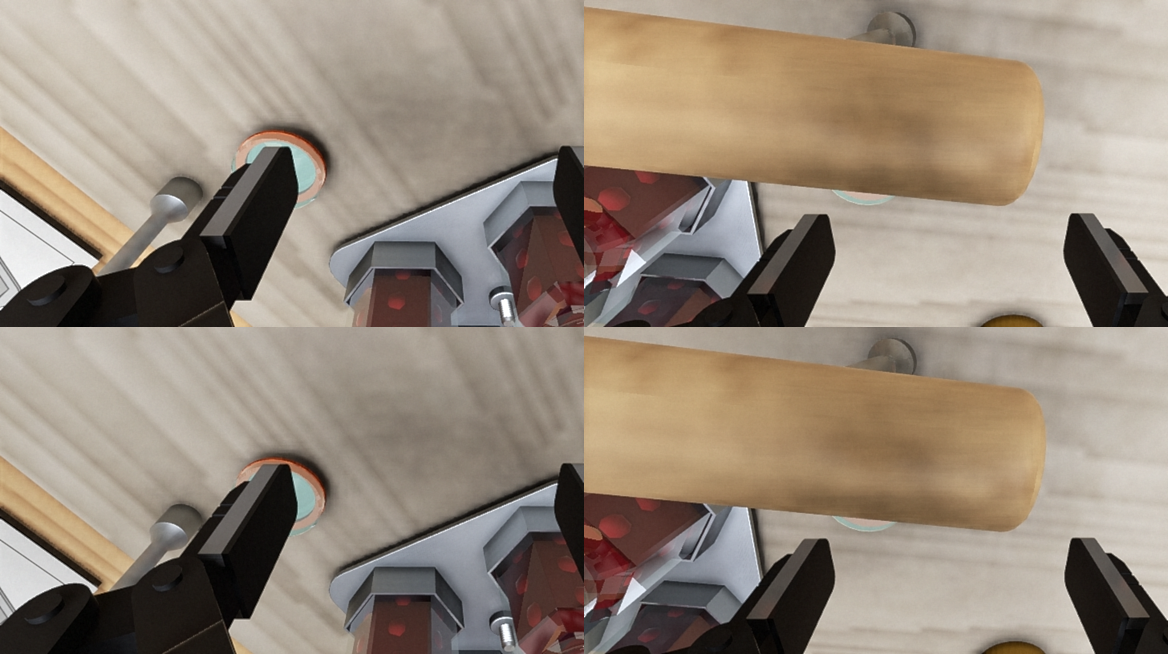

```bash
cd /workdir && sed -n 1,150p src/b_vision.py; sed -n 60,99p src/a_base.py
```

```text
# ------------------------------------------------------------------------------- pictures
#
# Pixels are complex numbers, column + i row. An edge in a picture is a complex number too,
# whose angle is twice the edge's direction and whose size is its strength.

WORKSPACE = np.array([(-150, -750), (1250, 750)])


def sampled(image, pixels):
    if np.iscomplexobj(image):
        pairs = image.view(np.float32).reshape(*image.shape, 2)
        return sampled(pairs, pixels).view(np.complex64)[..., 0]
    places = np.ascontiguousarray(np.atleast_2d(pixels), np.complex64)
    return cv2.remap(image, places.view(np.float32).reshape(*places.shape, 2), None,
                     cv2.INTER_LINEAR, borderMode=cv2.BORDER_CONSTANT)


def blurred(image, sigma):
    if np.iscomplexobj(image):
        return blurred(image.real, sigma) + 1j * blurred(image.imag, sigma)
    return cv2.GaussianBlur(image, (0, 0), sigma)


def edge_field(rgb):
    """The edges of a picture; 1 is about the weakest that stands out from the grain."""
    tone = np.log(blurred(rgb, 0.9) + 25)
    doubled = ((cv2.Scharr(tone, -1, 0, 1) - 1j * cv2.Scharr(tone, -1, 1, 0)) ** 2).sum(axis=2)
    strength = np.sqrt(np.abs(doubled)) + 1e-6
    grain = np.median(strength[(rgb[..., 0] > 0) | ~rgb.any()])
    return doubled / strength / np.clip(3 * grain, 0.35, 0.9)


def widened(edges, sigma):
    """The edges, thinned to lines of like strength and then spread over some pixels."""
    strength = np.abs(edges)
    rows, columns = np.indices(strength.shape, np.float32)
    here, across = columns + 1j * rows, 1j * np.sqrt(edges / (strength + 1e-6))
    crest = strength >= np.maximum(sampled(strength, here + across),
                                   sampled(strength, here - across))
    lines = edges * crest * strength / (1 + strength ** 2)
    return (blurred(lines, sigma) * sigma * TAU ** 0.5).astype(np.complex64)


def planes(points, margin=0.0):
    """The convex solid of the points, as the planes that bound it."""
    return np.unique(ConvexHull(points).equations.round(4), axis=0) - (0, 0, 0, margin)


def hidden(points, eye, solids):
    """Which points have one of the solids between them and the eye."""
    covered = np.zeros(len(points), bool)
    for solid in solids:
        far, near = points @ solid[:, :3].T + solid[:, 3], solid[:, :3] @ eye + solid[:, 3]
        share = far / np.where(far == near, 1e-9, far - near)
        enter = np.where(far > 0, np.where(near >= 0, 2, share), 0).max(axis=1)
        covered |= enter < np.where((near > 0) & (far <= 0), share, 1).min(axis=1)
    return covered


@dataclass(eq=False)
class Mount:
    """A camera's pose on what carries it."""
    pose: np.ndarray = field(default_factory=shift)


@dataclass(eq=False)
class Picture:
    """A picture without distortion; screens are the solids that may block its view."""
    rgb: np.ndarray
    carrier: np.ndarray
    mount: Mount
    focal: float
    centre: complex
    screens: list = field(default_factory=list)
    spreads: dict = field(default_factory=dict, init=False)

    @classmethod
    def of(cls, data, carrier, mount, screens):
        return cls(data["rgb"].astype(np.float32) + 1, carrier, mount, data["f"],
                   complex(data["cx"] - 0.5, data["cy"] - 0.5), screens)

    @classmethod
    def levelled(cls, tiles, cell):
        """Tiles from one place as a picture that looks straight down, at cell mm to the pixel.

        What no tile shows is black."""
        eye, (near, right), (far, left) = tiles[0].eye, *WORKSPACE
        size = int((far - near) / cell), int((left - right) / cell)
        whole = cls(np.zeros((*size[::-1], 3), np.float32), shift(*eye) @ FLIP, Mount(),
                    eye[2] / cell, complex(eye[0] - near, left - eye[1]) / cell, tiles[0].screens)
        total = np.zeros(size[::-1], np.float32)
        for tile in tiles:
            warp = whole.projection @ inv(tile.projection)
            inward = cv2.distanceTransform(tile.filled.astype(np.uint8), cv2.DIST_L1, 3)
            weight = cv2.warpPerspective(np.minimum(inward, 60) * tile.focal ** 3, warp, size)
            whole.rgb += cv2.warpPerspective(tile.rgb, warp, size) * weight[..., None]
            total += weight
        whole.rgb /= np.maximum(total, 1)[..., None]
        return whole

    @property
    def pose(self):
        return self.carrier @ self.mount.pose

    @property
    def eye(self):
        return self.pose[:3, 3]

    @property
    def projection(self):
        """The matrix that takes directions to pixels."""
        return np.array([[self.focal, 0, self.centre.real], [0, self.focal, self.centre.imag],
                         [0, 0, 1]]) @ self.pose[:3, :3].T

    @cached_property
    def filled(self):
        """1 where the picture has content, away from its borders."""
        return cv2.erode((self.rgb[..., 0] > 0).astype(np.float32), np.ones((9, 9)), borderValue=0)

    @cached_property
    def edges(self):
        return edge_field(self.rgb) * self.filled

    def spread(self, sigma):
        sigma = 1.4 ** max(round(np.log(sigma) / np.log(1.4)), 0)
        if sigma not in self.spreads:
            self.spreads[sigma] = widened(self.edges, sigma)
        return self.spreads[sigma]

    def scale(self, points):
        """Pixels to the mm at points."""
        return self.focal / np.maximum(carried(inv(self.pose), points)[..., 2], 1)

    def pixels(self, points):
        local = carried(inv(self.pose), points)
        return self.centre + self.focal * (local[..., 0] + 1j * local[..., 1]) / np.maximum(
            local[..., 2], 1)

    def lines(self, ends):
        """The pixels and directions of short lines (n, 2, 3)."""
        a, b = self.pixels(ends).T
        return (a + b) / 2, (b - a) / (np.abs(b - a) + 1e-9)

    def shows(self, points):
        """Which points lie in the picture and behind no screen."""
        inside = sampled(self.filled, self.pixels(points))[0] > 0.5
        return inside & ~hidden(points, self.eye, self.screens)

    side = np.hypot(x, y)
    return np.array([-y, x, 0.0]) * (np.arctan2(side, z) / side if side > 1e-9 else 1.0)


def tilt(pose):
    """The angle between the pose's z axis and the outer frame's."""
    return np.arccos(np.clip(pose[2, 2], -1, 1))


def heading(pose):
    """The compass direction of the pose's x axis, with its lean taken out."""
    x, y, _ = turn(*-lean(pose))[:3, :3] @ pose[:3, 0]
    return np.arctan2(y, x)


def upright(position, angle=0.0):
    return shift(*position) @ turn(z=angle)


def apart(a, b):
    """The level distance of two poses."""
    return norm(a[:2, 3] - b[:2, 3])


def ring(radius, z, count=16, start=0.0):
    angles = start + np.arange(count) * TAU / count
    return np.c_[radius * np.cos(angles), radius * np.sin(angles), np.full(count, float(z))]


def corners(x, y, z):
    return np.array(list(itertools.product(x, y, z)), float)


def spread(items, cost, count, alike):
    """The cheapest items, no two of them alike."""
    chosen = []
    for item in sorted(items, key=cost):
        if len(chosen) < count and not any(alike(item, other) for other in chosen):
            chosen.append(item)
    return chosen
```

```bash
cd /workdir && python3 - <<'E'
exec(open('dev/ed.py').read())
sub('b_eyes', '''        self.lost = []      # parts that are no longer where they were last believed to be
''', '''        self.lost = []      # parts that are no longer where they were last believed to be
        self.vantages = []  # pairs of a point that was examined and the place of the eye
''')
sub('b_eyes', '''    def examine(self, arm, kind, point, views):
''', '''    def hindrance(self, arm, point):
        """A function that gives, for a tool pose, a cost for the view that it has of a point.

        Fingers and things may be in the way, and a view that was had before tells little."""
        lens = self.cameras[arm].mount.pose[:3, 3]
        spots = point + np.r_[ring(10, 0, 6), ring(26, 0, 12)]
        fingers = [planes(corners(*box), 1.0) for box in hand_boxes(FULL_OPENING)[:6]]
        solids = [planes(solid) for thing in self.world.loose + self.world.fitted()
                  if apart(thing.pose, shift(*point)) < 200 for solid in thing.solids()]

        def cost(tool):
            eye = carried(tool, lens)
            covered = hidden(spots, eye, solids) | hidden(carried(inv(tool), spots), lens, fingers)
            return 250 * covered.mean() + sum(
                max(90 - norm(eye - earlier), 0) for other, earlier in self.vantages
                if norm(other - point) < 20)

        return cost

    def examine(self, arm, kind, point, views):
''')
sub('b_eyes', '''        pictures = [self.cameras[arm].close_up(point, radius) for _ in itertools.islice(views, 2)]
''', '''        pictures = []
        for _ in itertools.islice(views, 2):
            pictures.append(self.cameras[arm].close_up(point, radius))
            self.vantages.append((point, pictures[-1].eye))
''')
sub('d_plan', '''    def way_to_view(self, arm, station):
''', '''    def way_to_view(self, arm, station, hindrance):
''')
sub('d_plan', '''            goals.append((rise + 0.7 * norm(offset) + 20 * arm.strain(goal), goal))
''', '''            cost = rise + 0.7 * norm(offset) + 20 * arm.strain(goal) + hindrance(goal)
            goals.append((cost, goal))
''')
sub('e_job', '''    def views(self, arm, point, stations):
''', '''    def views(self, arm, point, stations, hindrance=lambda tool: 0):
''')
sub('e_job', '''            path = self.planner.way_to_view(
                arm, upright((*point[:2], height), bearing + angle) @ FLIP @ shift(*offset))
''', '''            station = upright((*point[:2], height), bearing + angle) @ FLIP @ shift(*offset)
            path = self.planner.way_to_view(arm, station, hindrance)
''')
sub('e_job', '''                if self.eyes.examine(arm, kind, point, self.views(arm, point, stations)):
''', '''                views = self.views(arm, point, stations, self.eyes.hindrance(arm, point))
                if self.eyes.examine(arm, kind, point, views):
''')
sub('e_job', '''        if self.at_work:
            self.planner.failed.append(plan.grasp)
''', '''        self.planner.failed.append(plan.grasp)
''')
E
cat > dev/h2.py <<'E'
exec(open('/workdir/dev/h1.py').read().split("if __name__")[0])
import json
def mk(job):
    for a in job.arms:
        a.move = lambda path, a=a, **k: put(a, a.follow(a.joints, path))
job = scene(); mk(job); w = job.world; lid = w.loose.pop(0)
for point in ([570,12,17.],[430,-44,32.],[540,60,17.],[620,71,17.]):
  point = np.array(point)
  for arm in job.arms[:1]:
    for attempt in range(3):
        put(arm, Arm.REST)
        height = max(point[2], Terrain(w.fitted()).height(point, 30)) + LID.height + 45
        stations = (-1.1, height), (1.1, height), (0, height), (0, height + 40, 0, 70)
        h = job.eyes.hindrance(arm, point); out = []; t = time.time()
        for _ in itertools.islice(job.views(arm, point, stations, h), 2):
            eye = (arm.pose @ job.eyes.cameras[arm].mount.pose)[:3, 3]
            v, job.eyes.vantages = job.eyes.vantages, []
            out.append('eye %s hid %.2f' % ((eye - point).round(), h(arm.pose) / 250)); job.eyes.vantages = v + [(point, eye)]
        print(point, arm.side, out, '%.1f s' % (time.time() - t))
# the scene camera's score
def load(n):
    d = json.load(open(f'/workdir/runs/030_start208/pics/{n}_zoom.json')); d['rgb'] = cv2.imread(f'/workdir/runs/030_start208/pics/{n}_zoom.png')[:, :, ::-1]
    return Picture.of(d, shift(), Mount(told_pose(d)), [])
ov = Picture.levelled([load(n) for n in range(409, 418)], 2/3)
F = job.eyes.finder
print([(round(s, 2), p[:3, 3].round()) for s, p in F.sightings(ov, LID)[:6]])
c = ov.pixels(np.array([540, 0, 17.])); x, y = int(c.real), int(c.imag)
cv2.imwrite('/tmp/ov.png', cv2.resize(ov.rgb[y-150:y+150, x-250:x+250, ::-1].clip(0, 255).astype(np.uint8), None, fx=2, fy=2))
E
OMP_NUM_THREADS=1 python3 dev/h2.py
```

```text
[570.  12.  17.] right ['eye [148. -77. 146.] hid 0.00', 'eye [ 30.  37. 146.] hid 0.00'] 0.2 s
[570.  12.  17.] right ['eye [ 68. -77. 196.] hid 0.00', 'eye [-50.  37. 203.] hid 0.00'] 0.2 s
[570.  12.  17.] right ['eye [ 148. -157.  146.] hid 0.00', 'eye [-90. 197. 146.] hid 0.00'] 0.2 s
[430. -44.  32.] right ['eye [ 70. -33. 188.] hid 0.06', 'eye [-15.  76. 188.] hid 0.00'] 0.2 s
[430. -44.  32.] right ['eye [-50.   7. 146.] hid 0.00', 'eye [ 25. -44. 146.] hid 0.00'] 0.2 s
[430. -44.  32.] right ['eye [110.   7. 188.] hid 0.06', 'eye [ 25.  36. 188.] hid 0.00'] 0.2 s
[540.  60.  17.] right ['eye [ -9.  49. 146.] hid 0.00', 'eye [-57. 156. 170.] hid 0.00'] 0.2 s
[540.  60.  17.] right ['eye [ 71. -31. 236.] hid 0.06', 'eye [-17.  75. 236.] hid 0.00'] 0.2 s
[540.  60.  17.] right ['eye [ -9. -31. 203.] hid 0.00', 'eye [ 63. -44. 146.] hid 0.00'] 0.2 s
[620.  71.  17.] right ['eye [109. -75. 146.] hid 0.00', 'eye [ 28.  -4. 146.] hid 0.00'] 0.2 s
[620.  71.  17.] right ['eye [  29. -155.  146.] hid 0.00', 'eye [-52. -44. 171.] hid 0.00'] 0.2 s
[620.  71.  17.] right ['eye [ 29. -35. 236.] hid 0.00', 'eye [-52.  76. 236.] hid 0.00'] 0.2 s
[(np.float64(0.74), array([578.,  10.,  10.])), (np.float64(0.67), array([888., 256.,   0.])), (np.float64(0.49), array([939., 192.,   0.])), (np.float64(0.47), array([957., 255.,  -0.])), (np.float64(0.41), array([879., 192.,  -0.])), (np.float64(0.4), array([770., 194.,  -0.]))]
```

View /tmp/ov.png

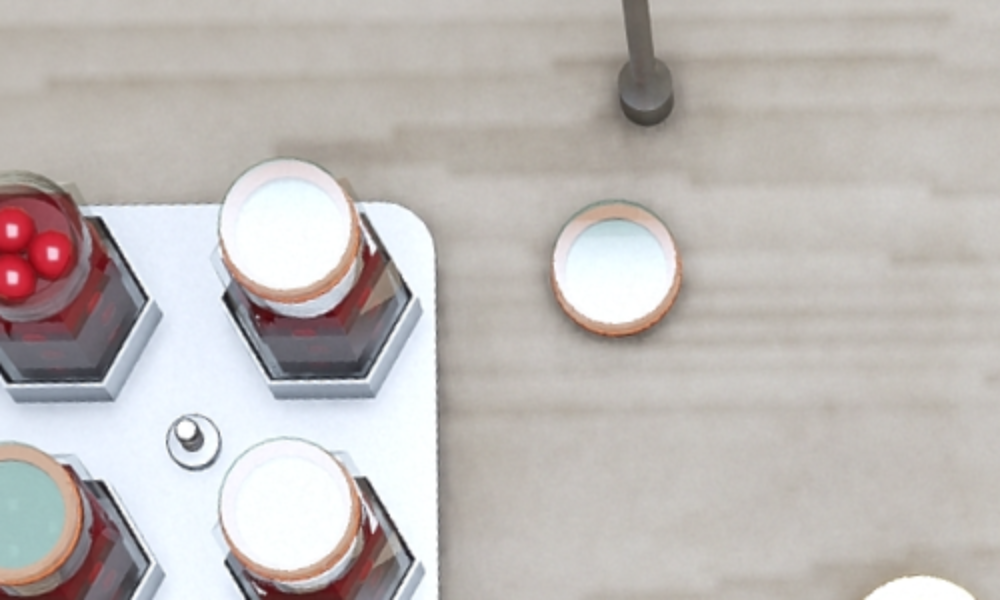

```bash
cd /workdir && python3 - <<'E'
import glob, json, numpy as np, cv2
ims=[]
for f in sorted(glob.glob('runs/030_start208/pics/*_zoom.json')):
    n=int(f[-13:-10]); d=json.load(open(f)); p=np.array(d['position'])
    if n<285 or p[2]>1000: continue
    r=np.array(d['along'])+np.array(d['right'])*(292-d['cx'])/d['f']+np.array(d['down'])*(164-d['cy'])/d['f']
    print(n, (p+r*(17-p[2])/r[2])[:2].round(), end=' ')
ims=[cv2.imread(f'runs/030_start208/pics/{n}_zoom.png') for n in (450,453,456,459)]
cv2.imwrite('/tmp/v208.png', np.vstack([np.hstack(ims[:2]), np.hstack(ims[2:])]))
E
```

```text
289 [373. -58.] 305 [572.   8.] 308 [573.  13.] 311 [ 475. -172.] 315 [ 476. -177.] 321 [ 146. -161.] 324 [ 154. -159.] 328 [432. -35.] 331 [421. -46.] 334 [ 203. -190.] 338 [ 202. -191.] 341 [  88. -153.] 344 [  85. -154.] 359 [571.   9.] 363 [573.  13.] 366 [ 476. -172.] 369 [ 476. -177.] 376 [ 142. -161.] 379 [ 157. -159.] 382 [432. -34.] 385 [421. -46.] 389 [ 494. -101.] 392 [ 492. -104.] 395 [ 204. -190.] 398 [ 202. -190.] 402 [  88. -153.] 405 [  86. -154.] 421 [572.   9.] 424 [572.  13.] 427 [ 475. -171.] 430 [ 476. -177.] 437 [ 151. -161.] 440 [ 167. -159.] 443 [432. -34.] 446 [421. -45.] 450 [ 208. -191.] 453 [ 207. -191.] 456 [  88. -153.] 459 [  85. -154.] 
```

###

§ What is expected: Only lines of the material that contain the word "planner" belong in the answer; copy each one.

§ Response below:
sub('e_job', '''            path = self.planner.way_to_view(
            path = self.planner.way_to_view(arm, station, hindrance)
            self.planner.failed.append(plan.grasp)
''', '''        self.planner.failed.append(plan.grasp)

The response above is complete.